A cross-section of a thick sheet of underground ice is exposed at the steep slope (or scarp) that appears bright blue in this enhanced-color view from the High Resolution Imaging Science Experiment (HiRISE) camera on NASA’s Mars Reconnaissance Orbiter. The view covers an area about 550 yards (500 meters) wide. Figure 1 includes a 100-meter (109-yard) scale bar. North is toward the top. The upper third of the image shows level ground that is about 140 yards (130 meters) higher in elevation than the ground in the bottom third. In between, the scarp descends sharply, exposing about 260 vertical feet (80 vertical meters) of water ice. Color is exaggerated to make differences in surface materials easier to see. The presence of exposed water ice at this site was confirmed by observation with the same orbiter’s Compact Reconnaissance Imaging Spectrometer for Mars (CRISM). Credit: NASA/JPL-Caltech/UA/USGS

Astronomers have found sheets of ice just below the surface of Mars. The NASA images show layers of ice peeking out of eroded cliffs. A potential blessing for future humans on the red planet.

By examining images from the Mars Reconnaissance Orbiter (MRO) in orbit around Mars, American scientists have discovered eight scarps, with steep slopes that reveal new information about the internal layered structure of previously detected underground ice sheets in Mars’ middle latitudes.

“There is shallow ground ice under roughly a third of the Martian surface, which records the recent history of Mars,”

“What we’ve seen here are cross-sections through the ice that give us a 3-D view with more detail than ever before.”

– Study’s lead author, Colin Dundas of the U.S. Geological Survey’s Astrogeology Science Center in Flagstaff, Arizona.

The ice, which is weathered by wind, begins a few meters below the surface itself and is in some places over 100 meters thick.

According to earlier estimates, the underground ice covers one-third of the surface on Mars, but how much and how clean it has been unclear.

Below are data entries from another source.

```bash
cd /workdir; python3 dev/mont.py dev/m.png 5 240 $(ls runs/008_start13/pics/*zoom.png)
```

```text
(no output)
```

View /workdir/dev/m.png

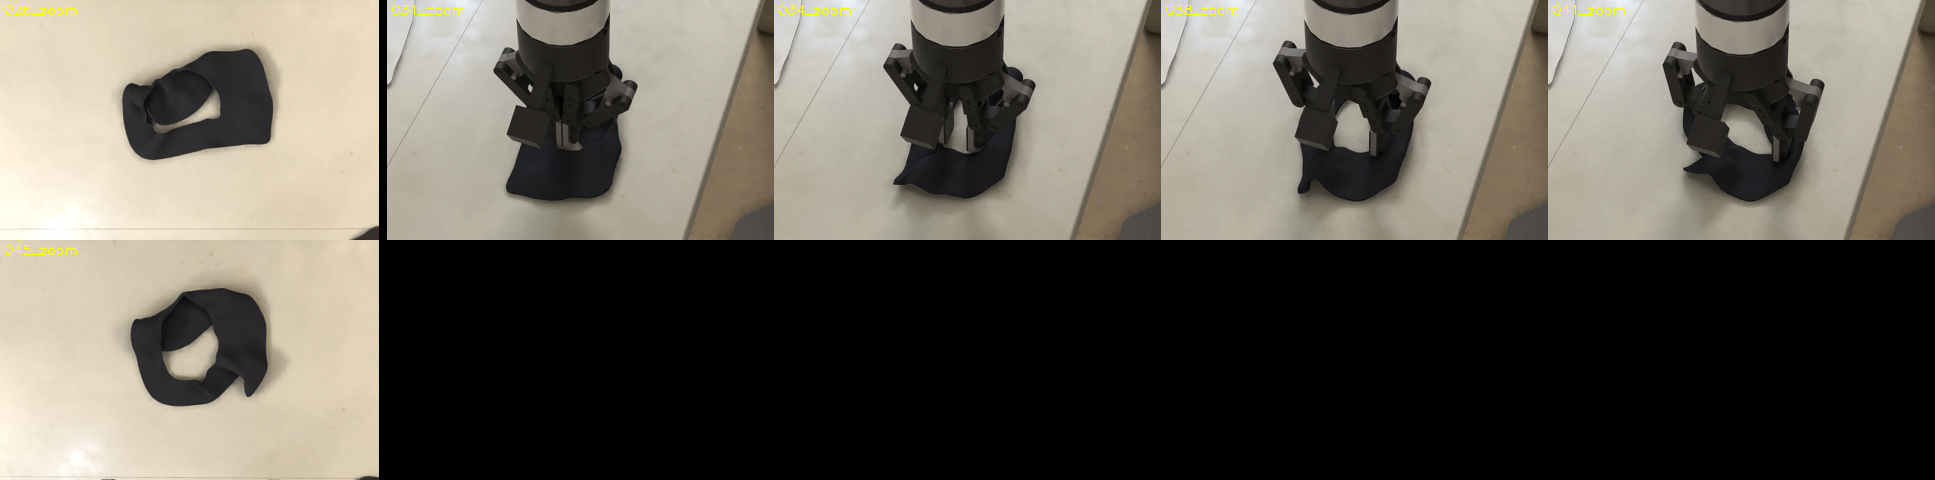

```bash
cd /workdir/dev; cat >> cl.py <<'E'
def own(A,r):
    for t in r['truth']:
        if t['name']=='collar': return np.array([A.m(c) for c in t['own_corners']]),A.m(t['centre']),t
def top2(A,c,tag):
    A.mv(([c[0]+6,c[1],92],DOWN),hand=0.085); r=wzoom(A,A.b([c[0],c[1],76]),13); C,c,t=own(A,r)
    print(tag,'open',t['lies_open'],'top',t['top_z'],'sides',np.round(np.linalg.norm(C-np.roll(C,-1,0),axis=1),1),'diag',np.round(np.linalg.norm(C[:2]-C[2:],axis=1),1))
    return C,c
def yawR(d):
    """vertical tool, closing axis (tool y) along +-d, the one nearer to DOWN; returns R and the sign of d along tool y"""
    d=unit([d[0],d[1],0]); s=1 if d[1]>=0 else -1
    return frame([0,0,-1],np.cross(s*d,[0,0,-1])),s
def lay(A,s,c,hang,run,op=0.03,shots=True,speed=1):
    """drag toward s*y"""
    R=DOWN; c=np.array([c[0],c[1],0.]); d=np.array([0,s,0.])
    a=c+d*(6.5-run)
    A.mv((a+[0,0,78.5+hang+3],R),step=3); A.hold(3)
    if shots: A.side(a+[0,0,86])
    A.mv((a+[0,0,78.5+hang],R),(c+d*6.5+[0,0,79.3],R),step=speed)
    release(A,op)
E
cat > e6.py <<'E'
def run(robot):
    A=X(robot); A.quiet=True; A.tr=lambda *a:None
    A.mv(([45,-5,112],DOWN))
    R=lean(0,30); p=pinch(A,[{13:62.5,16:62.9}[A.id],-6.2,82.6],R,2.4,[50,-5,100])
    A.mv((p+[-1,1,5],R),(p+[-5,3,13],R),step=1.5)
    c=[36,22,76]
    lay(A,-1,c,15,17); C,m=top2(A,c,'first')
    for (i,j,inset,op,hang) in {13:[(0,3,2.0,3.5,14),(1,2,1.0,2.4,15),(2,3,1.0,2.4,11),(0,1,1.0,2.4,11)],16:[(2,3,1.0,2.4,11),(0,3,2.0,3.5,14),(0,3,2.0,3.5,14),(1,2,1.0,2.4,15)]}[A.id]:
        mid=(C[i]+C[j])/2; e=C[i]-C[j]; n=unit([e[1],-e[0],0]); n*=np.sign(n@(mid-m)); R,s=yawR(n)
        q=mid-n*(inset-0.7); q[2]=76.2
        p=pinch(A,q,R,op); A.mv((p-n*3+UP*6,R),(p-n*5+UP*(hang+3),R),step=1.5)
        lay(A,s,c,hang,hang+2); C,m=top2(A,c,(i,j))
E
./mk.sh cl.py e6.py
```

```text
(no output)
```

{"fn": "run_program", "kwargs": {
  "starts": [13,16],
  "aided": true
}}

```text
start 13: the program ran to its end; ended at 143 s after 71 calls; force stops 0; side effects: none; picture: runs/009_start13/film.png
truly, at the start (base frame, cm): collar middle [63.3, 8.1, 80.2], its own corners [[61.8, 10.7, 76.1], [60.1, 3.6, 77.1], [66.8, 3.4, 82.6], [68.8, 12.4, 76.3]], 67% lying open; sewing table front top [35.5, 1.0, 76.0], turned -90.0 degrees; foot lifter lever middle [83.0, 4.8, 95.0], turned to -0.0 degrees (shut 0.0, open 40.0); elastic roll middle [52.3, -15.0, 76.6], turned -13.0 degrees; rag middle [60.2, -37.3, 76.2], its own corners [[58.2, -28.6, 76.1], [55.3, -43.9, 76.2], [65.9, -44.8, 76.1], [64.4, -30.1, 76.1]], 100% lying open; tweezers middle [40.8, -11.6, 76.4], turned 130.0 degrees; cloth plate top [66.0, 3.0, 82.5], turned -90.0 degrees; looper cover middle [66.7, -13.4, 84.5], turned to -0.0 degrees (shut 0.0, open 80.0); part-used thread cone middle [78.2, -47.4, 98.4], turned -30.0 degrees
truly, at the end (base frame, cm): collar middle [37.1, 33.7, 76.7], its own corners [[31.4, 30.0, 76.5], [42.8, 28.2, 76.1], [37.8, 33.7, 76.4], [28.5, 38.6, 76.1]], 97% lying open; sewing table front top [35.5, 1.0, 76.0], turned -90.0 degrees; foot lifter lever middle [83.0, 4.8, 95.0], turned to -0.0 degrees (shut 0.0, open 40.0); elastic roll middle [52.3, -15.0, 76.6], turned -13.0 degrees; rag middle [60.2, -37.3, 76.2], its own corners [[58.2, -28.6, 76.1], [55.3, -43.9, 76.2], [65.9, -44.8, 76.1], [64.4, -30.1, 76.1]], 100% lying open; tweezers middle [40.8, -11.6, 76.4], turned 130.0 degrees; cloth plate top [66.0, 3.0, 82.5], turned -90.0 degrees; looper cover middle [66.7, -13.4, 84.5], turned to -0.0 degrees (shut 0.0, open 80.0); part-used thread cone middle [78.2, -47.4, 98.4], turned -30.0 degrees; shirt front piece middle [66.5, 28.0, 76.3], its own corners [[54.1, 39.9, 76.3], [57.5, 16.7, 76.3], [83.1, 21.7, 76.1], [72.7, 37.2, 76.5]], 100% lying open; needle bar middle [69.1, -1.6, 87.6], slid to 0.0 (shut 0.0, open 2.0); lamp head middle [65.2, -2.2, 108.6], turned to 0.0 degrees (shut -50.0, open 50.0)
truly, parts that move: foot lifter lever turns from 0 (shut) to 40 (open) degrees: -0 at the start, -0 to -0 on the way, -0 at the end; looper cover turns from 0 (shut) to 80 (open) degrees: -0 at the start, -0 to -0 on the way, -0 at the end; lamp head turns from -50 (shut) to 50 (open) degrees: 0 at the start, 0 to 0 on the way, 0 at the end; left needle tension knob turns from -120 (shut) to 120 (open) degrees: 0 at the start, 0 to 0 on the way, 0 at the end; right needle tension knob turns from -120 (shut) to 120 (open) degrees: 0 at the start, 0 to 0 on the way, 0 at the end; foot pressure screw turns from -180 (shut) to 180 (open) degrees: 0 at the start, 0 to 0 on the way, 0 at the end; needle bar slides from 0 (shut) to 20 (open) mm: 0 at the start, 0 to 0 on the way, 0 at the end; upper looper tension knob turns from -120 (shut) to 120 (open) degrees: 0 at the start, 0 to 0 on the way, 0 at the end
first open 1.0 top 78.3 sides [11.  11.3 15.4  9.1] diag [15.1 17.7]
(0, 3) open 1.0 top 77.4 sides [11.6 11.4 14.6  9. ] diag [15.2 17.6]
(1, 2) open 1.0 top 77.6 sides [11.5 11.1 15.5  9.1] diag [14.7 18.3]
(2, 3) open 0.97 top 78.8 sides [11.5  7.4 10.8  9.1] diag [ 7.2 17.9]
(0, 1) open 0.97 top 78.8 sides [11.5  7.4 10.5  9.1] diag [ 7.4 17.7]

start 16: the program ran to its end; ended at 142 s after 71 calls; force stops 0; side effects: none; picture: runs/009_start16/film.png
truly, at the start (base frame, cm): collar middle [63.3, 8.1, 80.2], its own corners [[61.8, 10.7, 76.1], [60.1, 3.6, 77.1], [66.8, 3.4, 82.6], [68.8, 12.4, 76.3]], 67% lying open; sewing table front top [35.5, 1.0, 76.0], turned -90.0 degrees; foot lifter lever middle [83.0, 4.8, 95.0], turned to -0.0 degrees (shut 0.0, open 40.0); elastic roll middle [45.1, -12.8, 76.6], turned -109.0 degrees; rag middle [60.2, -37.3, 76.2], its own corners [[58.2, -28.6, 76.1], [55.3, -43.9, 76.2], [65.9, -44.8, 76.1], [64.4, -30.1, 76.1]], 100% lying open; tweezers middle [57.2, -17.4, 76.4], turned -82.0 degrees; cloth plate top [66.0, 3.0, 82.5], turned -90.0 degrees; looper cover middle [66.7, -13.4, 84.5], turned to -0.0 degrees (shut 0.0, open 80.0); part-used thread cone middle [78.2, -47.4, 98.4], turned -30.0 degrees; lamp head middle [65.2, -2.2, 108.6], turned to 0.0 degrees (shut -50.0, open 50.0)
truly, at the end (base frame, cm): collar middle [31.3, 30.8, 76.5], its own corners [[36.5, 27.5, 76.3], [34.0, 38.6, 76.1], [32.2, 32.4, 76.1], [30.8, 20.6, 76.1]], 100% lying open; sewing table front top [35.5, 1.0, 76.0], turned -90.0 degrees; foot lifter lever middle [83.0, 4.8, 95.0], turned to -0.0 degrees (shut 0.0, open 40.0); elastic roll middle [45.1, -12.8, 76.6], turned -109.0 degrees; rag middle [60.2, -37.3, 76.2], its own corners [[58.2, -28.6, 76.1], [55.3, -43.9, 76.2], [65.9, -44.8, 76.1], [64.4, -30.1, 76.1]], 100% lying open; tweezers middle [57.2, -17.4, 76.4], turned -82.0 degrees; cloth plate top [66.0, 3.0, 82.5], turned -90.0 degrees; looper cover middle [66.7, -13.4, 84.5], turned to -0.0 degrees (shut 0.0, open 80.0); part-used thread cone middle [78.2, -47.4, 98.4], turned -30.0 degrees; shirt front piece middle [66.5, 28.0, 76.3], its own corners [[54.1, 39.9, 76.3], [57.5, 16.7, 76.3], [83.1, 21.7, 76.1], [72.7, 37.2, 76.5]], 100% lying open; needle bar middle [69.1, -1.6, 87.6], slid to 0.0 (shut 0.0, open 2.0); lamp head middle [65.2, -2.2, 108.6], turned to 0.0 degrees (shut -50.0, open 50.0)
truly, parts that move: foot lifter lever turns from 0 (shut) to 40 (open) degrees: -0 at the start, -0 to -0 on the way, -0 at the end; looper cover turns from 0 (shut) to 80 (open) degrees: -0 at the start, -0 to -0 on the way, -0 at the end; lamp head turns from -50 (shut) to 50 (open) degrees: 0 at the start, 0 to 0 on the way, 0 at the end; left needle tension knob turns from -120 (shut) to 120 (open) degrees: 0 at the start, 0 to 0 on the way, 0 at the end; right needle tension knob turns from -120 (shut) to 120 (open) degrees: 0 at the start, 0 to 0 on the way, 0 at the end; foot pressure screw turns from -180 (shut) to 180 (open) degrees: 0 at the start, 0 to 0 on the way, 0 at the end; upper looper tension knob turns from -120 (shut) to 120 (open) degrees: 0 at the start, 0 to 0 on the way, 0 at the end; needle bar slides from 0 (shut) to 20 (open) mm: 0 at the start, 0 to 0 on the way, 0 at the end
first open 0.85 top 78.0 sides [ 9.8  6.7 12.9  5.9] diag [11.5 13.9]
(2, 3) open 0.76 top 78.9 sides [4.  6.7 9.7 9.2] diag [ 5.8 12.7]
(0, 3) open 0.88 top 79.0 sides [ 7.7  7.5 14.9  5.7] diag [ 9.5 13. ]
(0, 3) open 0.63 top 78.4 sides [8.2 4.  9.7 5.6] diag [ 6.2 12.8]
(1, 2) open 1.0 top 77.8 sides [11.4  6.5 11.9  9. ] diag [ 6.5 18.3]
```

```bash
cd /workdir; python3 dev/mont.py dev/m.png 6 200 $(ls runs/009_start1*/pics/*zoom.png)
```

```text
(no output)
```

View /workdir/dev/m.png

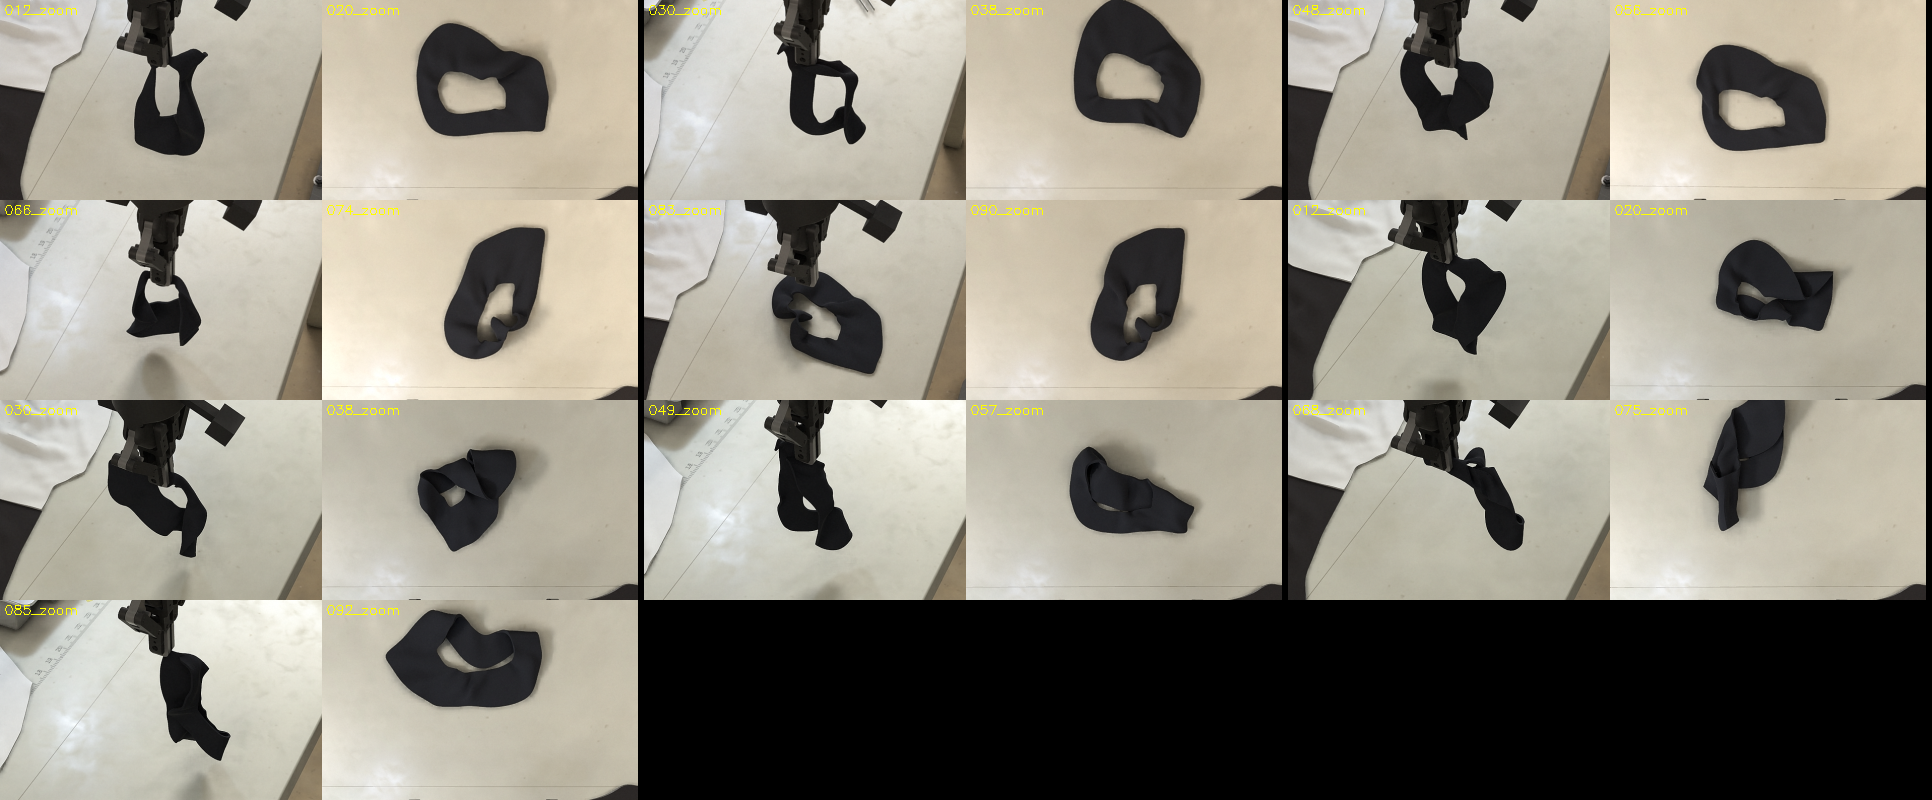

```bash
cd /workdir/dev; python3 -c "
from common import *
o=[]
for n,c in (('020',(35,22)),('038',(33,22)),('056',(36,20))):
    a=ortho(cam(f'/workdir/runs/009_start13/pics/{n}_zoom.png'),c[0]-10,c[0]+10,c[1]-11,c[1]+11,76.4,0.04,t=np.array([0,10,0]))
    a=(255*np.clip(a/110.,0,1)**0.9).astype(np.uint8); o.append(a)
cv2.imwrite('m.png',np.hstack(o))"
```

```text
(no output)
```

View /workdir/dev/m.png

Scientists have not determined how these particular scarps initially form. We do know that Mars had a watery past, and it’s expected that much of the water is still on the planet. But the researchers’ reason that this particular ice is probably formed by snow falling on Mars during the periods when the planet’s polar axis leans more, which occurs at intervals of about 120,000 years.

At these intervals, it gets warmer in the north and south and frozen water turns into steam, which then results in snowing closer to the equator on Mars, and this is where scientists have found the big ice sheets.

At this wedge-shaped pit on Mars, the steep slope (or scarp) at the northern edge (toward the top of the image) exposes a cross-section of a thick sheet of underground water ice. The image is from the High Resolution Imaging Stereo Experiment (HiRISE) camera on NASA’s Mars Reconnaissance Orbiter. The gray-scale portions on left and right are from a single waveband in the red-light portion of the visible spectrum. The middle section, in enhanced color, combines data from red, near-infrared and blue-green wavebands. The scene covers an area about three miles (five kilometers) wide. Figure 1 includes a one-kilometer scale bar. One kilometer is about six-tenths of a mile. The ice-exposing scarp at the northern edge of the pit has a steepness of about 45 to 55 degrees, plunging from the relatively level ground outside the pit. Credit: NASA/JPL-Caltech/UA/USGS

The very smooth sectional area that emerged along the rocks indicates that the ice is hard, solid and relatively clean from soil and sand. The color of the ice can tell you how the climate changed on Mars and can also contain clues in the quest for life, but to investigate it requires more image analyzes and actual samples of the ice.

While we’ve found plenty of ice near the pole during the Phoenix Lander mission, that’s not a very convenient location for future landings. This newly found under-ground ice could become a future water reservoir for man as we begin our quest to colonize the red planet. According to Nasa, the first astronauts will set foot on Mars within 20 years.

Reference:

Colin M. Dundas et. Al. “Exposed subsurface ice sheets in the Martian mid-latitudes“, Science 2018, DOI:10.1126/science.aao1619.